To start tapping into these extended networks, I always advise asking yourself two questions every time you have a problem to solve:
“Who is in the best position to solve this problem for me?”
“Who is the best person to ask this person for help?”
Then ask for an introduction as needed.
Don’t just think about who likes you, think about people who like people who like you.
Don’t do things you hate—there’s always another way
“The way to build an audience is to engage with other creators’ content.”
I was given this advice multiple times when I started on LinkedIn. In addition to posting, I should spend time commenting on posts that other people have written.
It’s good advice. So I tried it.
But it took way too much time, both finding posts to comment on and then thinking of something value-added to say.
I then tried outsourcing—hiring someone to scroll the feed and email me three posts each day for comment.
But every time I saw those emails come in, my heart would sink. It just didn’t feel authentic to be commenting on posts just for the sake of building followers when I didn’t have anything insightful to add.
I stuck with it for a while, but ultimately dropped it. I still comment on others’ posts, but only when the mood strikes, not as part of any strategy.
I am a big believer in the advice of W.C. Fields: If at first you don’t succeed, try, try again. Then quit. There’s no use being a damn fool about it.
But abandoning comments didn’t mean that I was abandoning all strategy. Quite the opposite. I was also advised that consistent posting builds followers, and that the most engagement happens mid-morning Monday-Thursday. So I do my best to post every Mon-Thurs before lunch, and take Fri-Sun off.
I love posting. It brings me joy. For me, posting is authentic. And timing my posts for maximum engagement is strategic.
As I always tell myself, and anyone else who will listen:
Strategic and authentic aren’t opposites. You can and should be both.
Life is too short to do things you don’t like, or to be someone you’re not. But that doesn’t mean that we should just do and say whatever we want. The middle ground—the path that leads to success—is to figure out a) the most effective thing we should do, and b) our own unique way of doing that thing that feels fun and natural.
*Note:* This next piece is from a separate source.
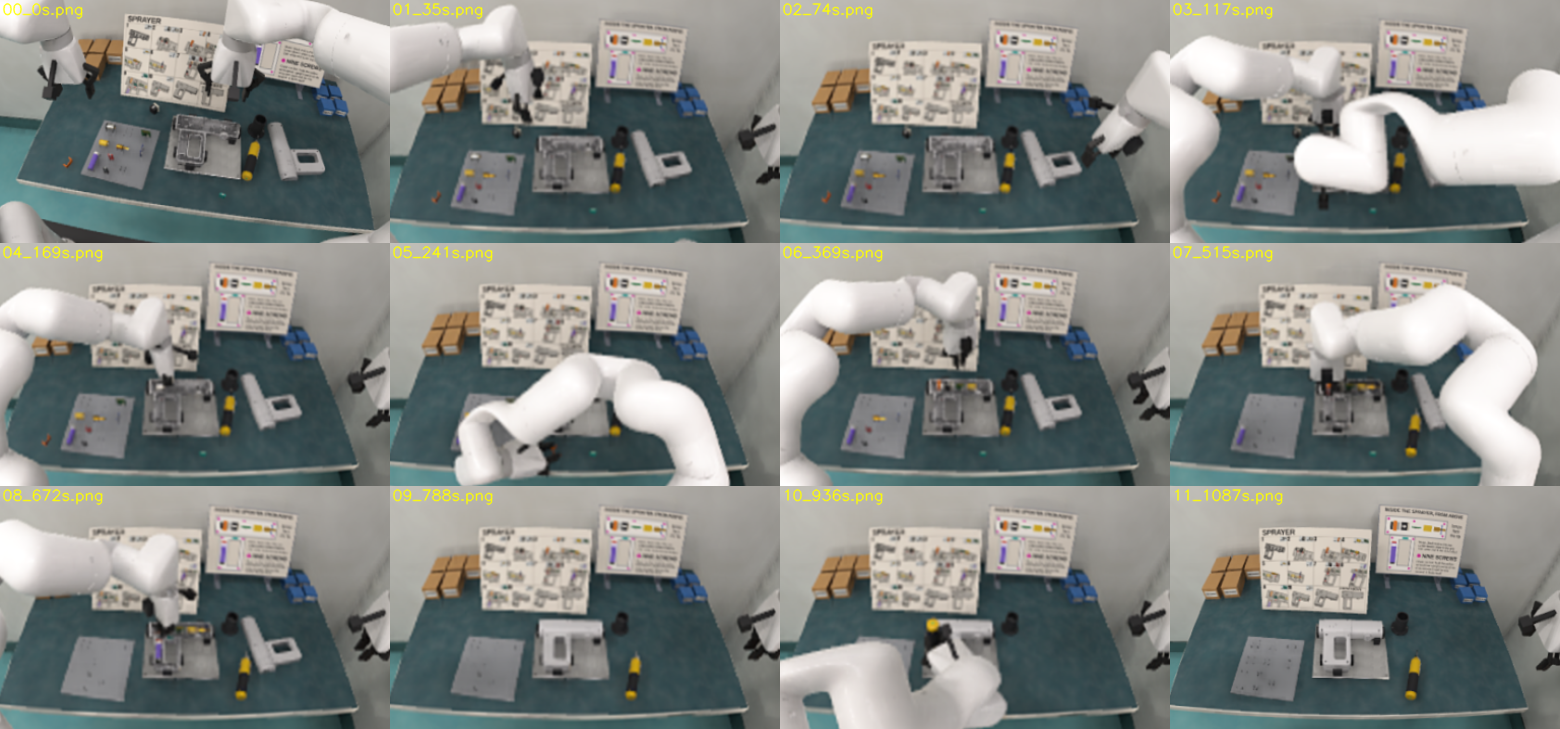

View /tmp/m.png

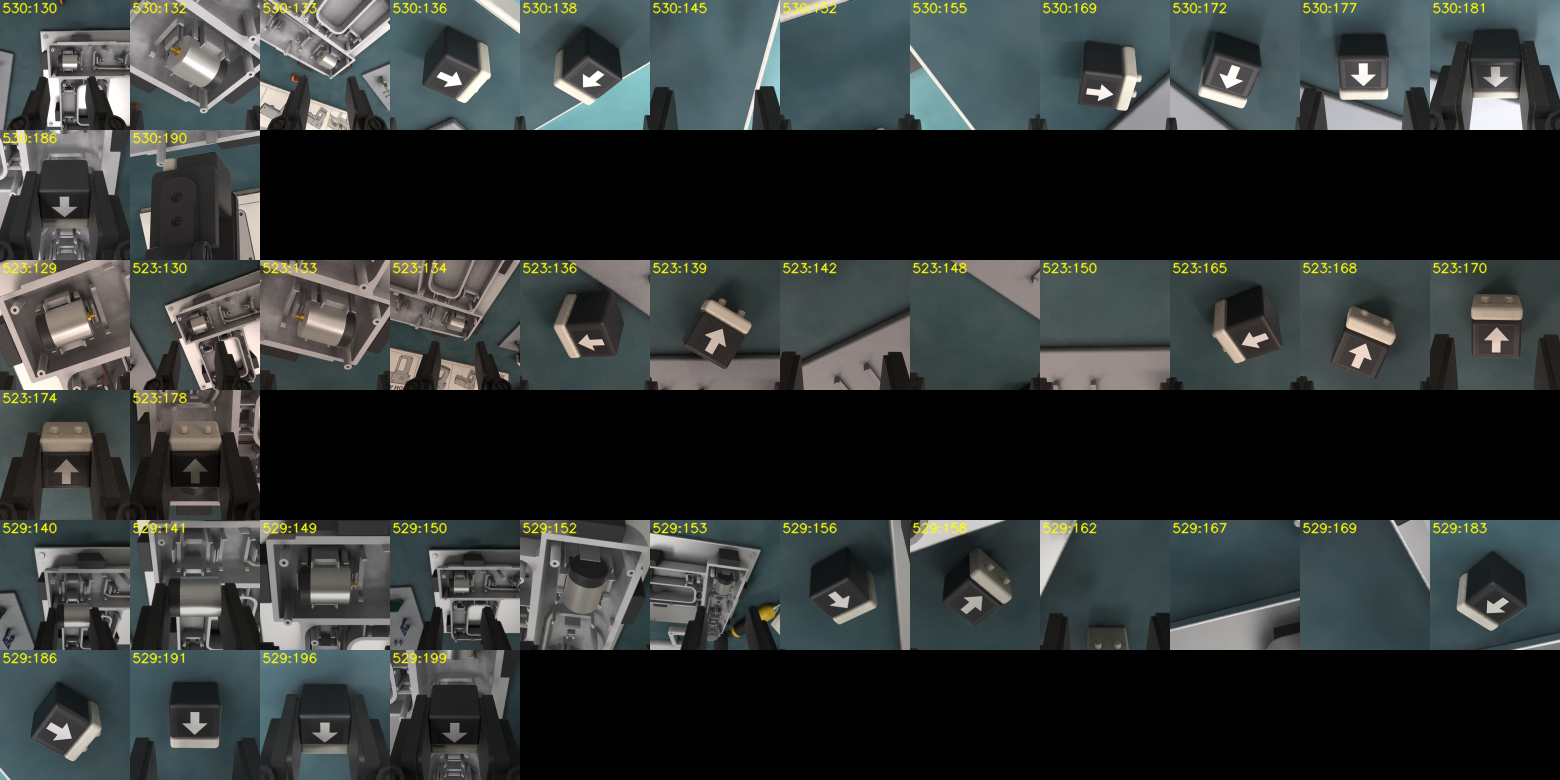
So the next time you’re given some advice that feels well-intentioned but hard to implement (e.g., commenting on others’ posts), step back and think about the ultimate goal you’re trying to achieve (e.g., grow a community). Then think of a different way to achieve the same goal and try that instead.
Strategic and authentic aren’t opposites. You can and should be both.
If you ever want to try your hand at LinkedIn (or Substack), I highly recommend giving it a try.
But even if you don’t, I hope these learnings come in handy as you pursue whatever it is that makes you happy. You deserve it.
And just like that, we are both the end (of this post) and the beginning (of lots of fun we will have together).
Thanks for coming along for the ride. Til next time, keep on being awesome.
Cheers to success, friends!
xo
I'm definitely late to the party (didn't know there would be a cheese board) but as with all Chicago women (by which I mean none besides me), I am so fashionably late I've created a new trend. Trailblazer that I am. However, I have finally gotten here and so glad I have. Also in (and from) Chicago, live for coffee (my accountant does not find it amusing), but we have one quintessential difference. I do not want to die with an empty email inbox. My Irish nature equates it to having no guests at my wake! Email, all our messages, like life, are and should be a bit messy. It can show you how much you have mattered. And though I just got here, I have a feeling the journey ahead will take me to great places. Thank you!
This is exactly what I needed today. It's like you were listening to the conversation in my head, which for the last few days has been "I know that's what I'm 'supposed' to do, but I hate it. Wish there was a way to accomplish my goal and be authentic to who I am at the same time." There is a way - I just need to keep trying until I find it with support from this amazing community you're building.